- Negel Location within Iran Negel Location within Iran Kurdistan
- Coordinates: 35°17′16″N 46°31′22″E﻿ / ﻿35.28778°N 46.52278°E
- Country: Iran
- Province: Kurdistan
- County: Sanandaj
- District: Kalatrazan
- Rural District: Negel

Population (2016)
- • Total: 1,719
- Time zone: UTC+3:30 (IRST)

= Negel, Kurdistan =

Village in Kurdistan province, Iran

Negel (نگل) (Note: Also known as Nigal, Nīgel, and Nowgel) is a village in, and the capital of, Negel Rural District of Kalatrazan District, Sanandaj County, Kurdistan province, Iran. It was the capital of Kalatrazan Rural District until its capital was transferred to the city of Shuyesheh.

==Demographics==
===Ethnicity===
The village is populated by Kurds. An old manuscript copy of the Quran is kept in a safe in the village's mosque.
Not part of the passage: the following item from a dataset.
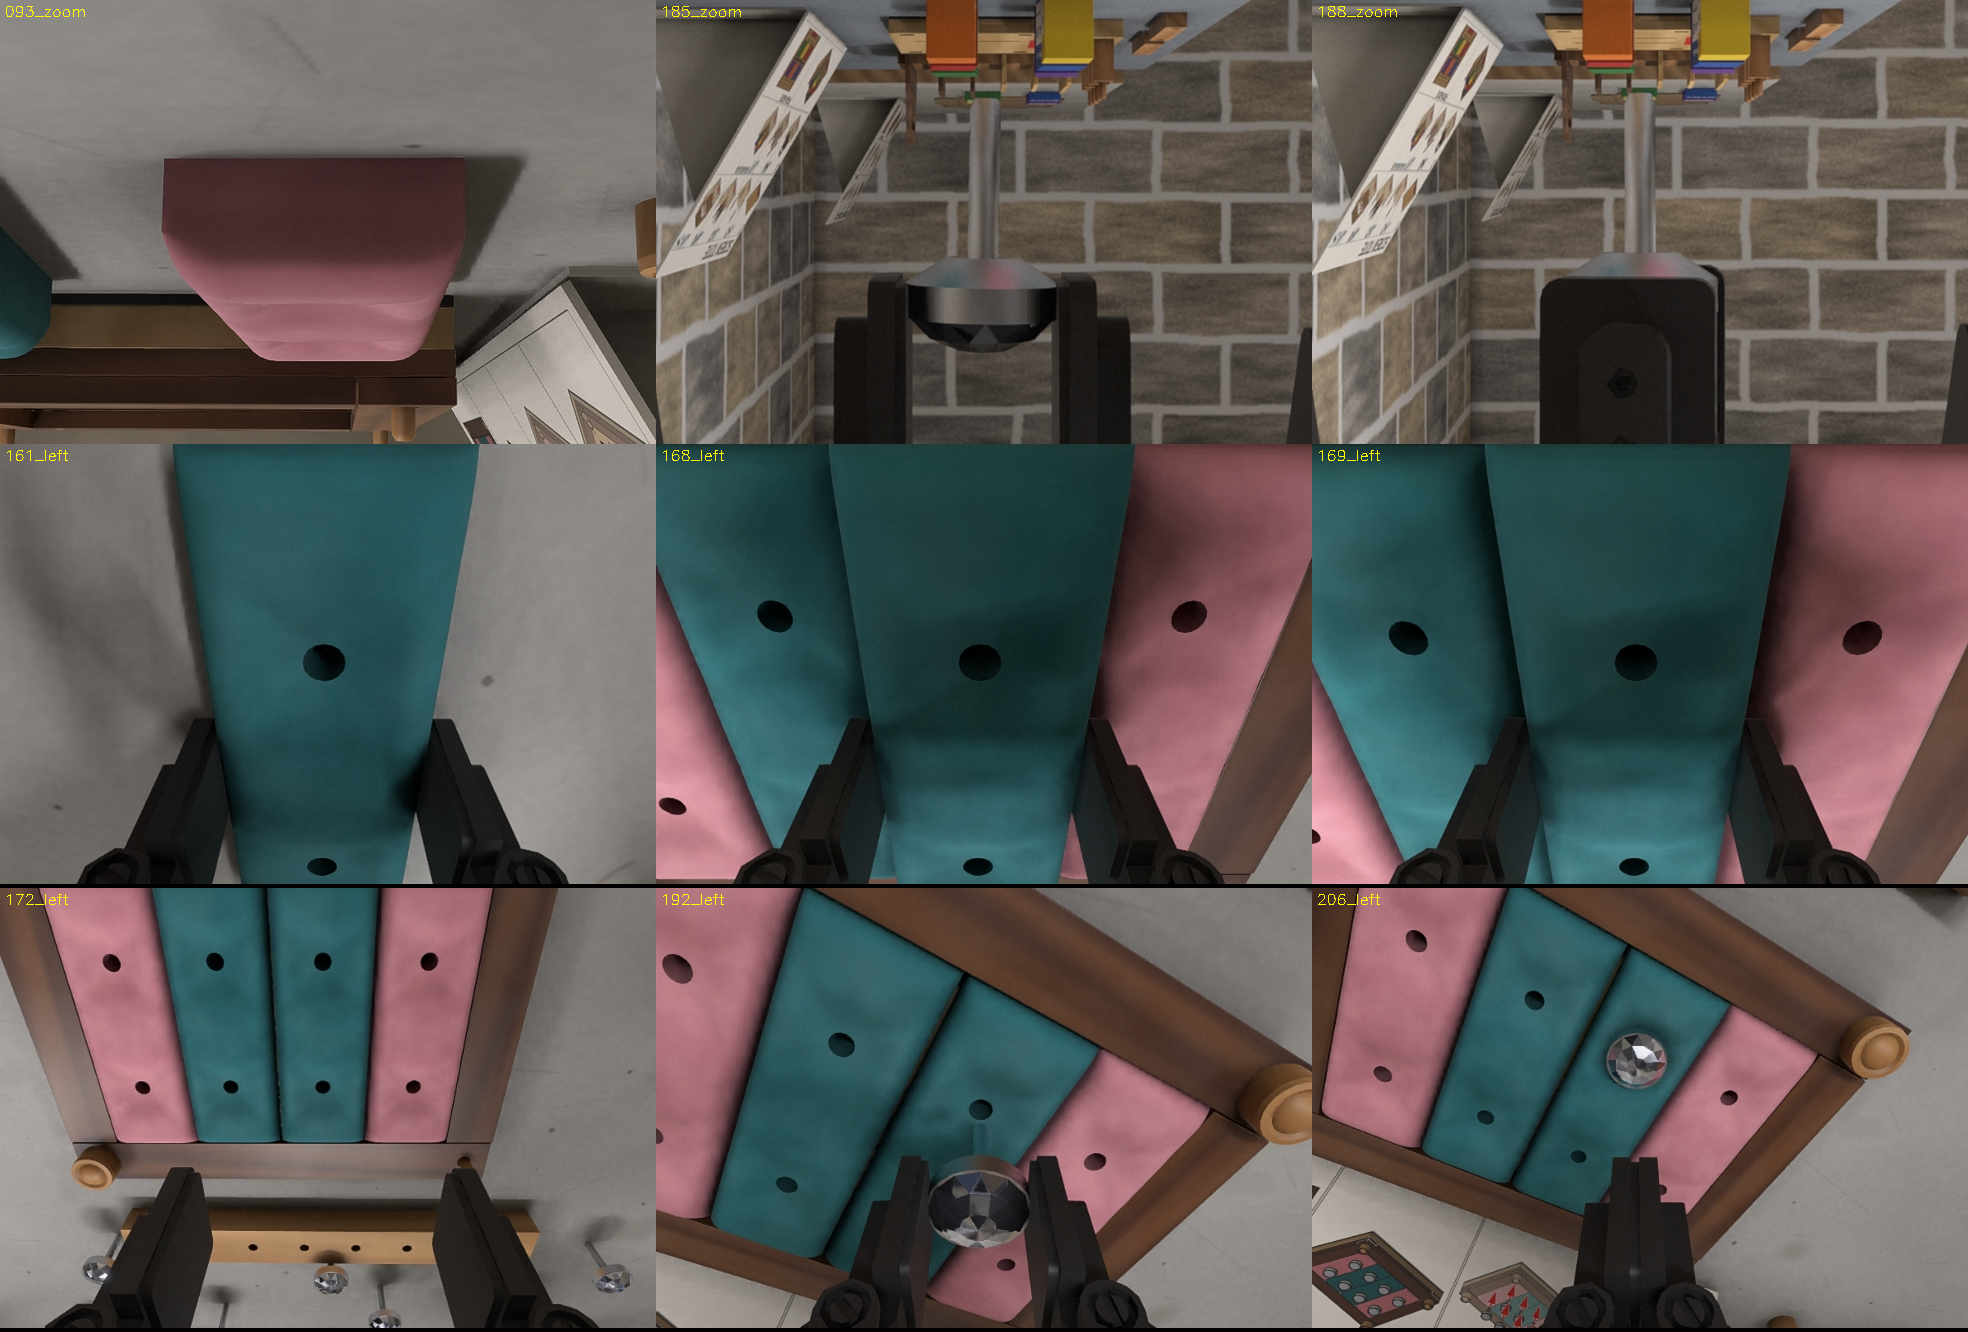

The copy is a parchment with the verses of the Quran written in Kufic script.

===Population===
At the time of the 2006 National Census, the village's population was 1,697 in 414 households. The following census in 2011 counted 2,081 people in 529 households. The 2016 census measured the population of the village as 1,719 people in 513 households. It was the most populous village in its rural district.